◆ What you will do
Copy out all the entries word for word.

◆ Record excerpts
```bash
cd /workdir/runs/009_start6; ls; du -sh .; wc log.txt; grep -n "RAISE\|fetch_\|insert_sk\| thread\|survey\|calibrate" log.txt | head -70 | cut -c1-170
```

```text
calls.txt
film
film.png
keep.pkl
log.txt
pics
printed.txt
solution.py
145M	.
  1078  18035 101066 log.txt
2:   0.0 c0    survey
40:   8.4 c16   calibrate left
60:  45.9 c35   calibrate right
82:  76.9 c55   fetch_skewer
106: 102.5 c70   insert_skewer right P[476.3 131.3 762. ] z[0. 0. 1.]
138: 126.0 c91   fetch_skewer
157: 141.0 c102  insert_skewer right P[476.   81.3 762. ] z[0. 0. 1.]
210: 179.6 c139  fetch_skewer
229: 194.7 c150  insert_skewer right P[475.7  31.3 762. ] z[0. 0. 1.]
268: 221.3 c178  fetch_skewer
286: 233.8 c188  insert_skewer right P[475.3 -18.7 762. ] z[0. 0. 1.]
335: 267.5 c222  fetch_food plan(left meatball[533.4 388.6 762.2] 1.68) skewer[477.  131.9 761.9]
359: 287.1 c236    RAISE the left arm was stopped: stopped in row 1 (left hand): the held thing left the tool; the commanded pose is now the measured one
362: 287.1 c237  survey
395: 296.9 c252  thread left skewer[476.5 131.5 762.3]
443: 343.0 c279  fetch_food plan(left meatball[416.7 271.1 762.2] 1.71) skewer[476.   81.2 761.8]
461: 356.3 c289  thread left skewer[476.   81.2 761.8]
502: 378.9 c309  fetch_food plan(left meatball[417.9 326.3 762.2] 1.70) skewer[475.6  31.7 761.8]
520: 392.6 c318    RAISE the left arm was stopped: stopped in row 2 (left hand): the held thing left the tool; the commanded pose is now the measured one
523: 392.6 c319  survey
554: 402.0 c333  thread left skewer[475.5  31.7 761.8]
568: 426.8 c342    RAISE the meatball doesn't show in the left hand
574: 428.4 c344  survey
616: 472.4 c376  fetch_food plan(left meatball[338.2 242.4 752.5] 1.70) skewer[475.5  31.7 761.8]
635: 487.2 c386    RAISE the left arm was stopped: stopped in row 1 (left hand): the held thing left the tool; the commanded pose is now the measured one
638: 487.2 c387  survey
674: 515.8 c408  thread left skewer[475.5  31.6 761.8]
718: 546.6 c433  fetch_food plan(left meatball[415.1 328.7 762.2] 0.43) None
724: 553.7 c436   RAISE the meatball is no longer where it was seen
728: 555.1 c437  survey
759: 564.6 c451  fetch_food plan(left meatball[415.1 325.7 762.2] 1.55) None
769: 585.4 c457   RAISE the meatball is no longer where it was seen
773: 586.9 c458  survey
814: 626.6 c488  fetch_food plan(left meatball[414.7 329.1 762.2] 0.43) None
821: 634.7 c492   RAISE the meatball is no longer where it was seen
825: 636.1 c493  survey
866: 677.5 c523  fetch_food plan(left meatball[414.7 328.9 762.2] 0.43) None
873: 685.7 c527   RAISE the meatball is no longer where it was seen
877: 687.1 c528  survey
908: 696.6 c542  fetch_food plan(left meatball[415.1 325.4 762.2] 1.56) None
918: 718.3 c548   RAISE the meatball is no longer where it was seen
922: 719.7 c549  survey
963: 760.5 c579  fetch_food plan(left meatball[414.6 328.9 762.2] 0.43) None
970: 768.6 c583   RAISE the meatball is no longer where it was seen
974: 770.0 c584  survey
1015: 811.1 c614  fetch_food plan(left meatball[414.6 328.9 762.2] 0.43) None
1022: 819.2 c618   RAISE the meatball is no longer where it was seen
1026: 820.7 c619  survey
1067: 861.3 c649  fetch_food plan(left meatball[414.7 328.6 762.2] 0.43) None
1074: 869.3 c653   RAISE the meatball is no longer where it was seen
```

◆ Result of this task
```bash
cd /workdir/runs/009_start6; ls; du -sh .; wc log.txt; grep -n "RAISE\|fetch_\|insert_sk\| thread\|survey\|calibrate" log.txt | head -70 | cut -c1-170
```

```text
calls.txt
film
film.png
keep.pkl
log.txt
pics
printed.txt
solution.py
145M	.
  1078  18035 101066 log.txt
2:   0.0 c0    survey
40:   8.4 c16   calibrate left
60:  45.9 c35   calibrate right
82:  76.9 c55   fetch_skewer
106: 102.5 c70   insert_skewer right P[476.3 131.3 762. ] z[0. 0. 1.]
138: 126.0 c91   fetch_skewer
157: 141.0 c102  insert_skewer right P[476.   81.3 762. ] z[0. 0. 1.]
210: 179.6 c139  fetch_skewer
229: 194.7 c150  insert_skewer right P[475.7  31.3 762. ] z[0. 0. 1.]
268: 221.3 c178  fetch_skewer
286: 233.8 c188  insert_skewer right P[475.3 -18.7 762. ] z[0. 0. 1.]
335: 267.5 c222  fetch_food plan(left meatball[533.4 388.6 762.2] 1.68) skewer[477.  131.9 761.9]
359: 287.1 c236    RAISE the left arm was stopped: stopped in row 1 (left hand): the held thing left the tool; the commanded pose is now the measured one
362: 287.1 c237  survey
395: 296.9 c252  thread left skewer[476.5 131.5 762.3]
443: 343.0 c279  fetch_food plan(left meatball[416.7 271.1 762.2] 1.71) skewer[476.   81.2 761.8]
461: 356.3 c289  thread left skewer[476.   81.2 761.8]
502: 378.9 c309  fetch_food plan(left meatball[417.9 326.3 762.2] 1.70) skewer[475.6  31.7 761.8]
520: 392.6 c318    RAISE the left arm was stopped: stopped in row 2 (left hand): the held thing left the tool; the commanded pose is now the measured one
523: 392.6 c319  survey
554: 402.0 c333  thread left skewer[475.5  31.7 761.8]
568: 426.8 c342    RAISE the meatball doesn't show in the left hand
574: 428.4 c344  survey
616: 472.4 c376  fetch_food plan(left meatball[338.2 242.4 752.5] 1.70) skewer[475.5  31.7 761.8]
635: 487.2 c386    RAISE the left arm was stopped: stopped in row 1 (left hand): the held thing left the tool; the commanded pose is now the measured one
638: 487.2 c387  survey
674: 515.8 c408  thread left skewer[475.5  31.6 761.8]
718: 546.6 c433  fetch_food plan(left meatball[415.1 328.7 762.2] 0.43) None
724: 553.7 c436   RAISE the meatball is no longer where it was seen
728: 555.1 c437  survey
759: 564.6 c451  fetch_food plan(left meatball[415.1 325.7 762.2] 1.55) None
769: 585.4 c457   RAISE the meatball is no longer where it was seen
773: 586.9 c458  survey
814: 626.6 c488  fetch_food plan(left meatball[414.7 329.1 762.2] 0.43) None
821: 634.7 c492   RAISE the meatball is no longer where it was seen
825: 636.1 c493  survey
866: 677.5 c523  fetch_food plan(left meatball[414.7 328.9 762.2] 0.43) None
873: 685.7 c527   RAISE the meatball is no longer where it was seen
877: 687.1 c528  survey
908: 696.6 c542  fetch_food plan(left meatball[415.1 325.4 762.2] 1.56) None
918: 718.3 c548   RAISE the meatball is no longer where it was seen
922: 719.7 c549  survey
963: 760.5 c579  fetch_food plan(left meatball[414.6 328.9 762.2] 0.43) None
970: 768.6 c583   RAISE the meatball is no longer where it was seen
974: 770.0 c584  survey
1015: 811.1 c614  fetch_food plan(left meatball[414.6 328.9 762.2] 0.43) None
1022: 819.2 c618   RAISE the meatball is no longer where it was seen
1026: 820.7 c619  survey
1067: 861.3 c649  fetch_food plan(left meatball[414.7 328.6 762.2] 0.43) None
1074: 869.3 c653   RAISE the meatball is no longer where it was seen
```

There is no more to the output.